Matthew Tsujimura, representing Enterprise, wrote, “While rental cars only comprise about 5% of the total vehicles in the State, the rental car surcharge tax represents approximately 26% of the total funds in the highway special fund. Enterprise understands the State’s concerns about climate change impacts, and already offers a voluntary contribution for research to offset carbon emissions on each contract. However, Enterprise is very concerned that creating a new fee as proposed in S.B. 2054 singles out an industry to solve the budget deficit and climate change, when the industry is already contributing more than its fair share to the State.”
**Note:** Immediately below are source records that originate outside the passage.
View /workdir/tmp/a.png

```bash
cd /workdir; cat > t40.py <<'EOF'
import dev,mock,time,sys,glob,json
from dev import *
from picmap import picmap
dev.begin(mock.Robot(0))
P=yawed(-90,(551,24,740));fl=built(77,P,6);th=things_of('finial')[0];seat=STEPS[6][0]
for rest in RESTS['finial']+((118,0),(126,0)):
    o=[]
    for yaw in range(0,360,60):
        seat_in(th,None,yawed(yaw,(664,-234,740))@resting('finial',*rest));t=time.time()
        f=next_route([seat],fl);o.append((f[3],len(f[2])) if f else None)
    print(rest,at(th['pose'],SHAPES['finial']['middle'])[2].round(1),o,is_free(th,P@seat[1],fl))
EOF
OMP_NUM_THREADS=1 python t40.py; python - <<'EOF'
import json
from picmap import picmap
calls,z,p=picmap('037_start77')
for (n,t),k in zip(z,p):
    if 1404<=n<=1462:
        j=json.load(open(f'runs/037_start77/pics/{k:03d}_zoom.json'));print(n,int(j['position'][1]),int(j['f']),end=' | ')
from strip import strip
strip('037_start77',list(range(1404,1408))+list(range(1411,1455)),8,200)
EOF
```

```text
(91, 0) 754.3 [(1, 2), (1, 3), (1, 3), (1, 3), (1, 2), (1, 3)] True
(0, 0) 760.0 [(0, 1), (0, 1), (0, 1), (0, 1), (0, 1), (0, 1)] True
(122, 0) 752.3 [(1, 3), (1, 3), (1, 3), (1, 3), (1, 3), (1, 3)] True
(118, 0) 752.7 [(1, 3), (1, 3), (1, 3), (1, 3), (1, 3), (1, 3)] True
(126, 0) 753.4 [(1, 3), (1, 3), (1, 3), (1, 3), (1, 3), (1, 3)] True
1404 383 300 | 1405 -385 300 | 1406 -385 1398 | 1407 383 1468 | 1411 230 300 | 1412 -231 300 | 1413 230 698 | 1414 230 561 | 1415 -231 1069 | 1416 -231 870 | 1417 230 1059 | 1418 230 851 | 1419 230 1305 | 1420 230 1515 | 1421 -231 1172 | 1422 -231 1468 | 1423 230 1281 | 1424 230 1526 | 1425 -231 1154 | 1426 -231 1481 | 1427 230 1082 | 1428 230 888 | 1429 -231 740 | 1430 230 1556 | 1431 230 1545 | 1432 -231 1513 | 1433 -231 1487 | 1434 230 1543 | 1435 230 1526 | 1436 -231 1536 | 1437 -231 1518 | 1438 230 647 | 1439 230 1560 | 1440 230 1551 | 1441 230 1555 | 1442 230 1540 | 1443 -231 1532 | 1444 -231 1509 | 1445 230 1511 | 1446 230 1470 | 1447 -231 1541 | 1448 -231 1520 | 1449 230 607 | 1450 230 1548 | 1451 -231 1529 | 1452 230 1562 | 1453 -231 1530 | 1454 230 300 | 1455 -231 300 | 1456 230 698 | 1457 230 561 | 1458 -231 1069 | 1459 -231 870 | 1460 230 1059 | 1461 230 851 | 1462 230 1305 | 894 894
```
The Office of Planning and Sustainable Development warned that climate change mitigation will require a statewide approach involving at least 10 state agencies.

Support also came from the Hawaii State Association of Counties, Maui County Council, Life of the Land and Ulupono Initiative.

Maui Council Chairwoman Alice Lee wrote in support of SB 2054 that “ground transportation contributes significantly to Hawaii’s share of greenhouse gas emissions. The fee to be established by this measure would incentivize more sustainable forms of transportation and mitigate the effects of climate change. … This measure is a form of tourism management that can help to ensure quality of life for residents, the health of the environment, and the continued value of the visitor experience.”

The UH study of U.S. tourists found that all answered that “sustainability is important,” according to study co-author Jerry Agrusa, a professor in the School of Travel Industry Management.

“There has also been a clear shift in what tourists want from a destination. The tourists want to be engaged now in the destination,” he said in a news release. “They do not want to just take any longer, but they want to give back as well.”